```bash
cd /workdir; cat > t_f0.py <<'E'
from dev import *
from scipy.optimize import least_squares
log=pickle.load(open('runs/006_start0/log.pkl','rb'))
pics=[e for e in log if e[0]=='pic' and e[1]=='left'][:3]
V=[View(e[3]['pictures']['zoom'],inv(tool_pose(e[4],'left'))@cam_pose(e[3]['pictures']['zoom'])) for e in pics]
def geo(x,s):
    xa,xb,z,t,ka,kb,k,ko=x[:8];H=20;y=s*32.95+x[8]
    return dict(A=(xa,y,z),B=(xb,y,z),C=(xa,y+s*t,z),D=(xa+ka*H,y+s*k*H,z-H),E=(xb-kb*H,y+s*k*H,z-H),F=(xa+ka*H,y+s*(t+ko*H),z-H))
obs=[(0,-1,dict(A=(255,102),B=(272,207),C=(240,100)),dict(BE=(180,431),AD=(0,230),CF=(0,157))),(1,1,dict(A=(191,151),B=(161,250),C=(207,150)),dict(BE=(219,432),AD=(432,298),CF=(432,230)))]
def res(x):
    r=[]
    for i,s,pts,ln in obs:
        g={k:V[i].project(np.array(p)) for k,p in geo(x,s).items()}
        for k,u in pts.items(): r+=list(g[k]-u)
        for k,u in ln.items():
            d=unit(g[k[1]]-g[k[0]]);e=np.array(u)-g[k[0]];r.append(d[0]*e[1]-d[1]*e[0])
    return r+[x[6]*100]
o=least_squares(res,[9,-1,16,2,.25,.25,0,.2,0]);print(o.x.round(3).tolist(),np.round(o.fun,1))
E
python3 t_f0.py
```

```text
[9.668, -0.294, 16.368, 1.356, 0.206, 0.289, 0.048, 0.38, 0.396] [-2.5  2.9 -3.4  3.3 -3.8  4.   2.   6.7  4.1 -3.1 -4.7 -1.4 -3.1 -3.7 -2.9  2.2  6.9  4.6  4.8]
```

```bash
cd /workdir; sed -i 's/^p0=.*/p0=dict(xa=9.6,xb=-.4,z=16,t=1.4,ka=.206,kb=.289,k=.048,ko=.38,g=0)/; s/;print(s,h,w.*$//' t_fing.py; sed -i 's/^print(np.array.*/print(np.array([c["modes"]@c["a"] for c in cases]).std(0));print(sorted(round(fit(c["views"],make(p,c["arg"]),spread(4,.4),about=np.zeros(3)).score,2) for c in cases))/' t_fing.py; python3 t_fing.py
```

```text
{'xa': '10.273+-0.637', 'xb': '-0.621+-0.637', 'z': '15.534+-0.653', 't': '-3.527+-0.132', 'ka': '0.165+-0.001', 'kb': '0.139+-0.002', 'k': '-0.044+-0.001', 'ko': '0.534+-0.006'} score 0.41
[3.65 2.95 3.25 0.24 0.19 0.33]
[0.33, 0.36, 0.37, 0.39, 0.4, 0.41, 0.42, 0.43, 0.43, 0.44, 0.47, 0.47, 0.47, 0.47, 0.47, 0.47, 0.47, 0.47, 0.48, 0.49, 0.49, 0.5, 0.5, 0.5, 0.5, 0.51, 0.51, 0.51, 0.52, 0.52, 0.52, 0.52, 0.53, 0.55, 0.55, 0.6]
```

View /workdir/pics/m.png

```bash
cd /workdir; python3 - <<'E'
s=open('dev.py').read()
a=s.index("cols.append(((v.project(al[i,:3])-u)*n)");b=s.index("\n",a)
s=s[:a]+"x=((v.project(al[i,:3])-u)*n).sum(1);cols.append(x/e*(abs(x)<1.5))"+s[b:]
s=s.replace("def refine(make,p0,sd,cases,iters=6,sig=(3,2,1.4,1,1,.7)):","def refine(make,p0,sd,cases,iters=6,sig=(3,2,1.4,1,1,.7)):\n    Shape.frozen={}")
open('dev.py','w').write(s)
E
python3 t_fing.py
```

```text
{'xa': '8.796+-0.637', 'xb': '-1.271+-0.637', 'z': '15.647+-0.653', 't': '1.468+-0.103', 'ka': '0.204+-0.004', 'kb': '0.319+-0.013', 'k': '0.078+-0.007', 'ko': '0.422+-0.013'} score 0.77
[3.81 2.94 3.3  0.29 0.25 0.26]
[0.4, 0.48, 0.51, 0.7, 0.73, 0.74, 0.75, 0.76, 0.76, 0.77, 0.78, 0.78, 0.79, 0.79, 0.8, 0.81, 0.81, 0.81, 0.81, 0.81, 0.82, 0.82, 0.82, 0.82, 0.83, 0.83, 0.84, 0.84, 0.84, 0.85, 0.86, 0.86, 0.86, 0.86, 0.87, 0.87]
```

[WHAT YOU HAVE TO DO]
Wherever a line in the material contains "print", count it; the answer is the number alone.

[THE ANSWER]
2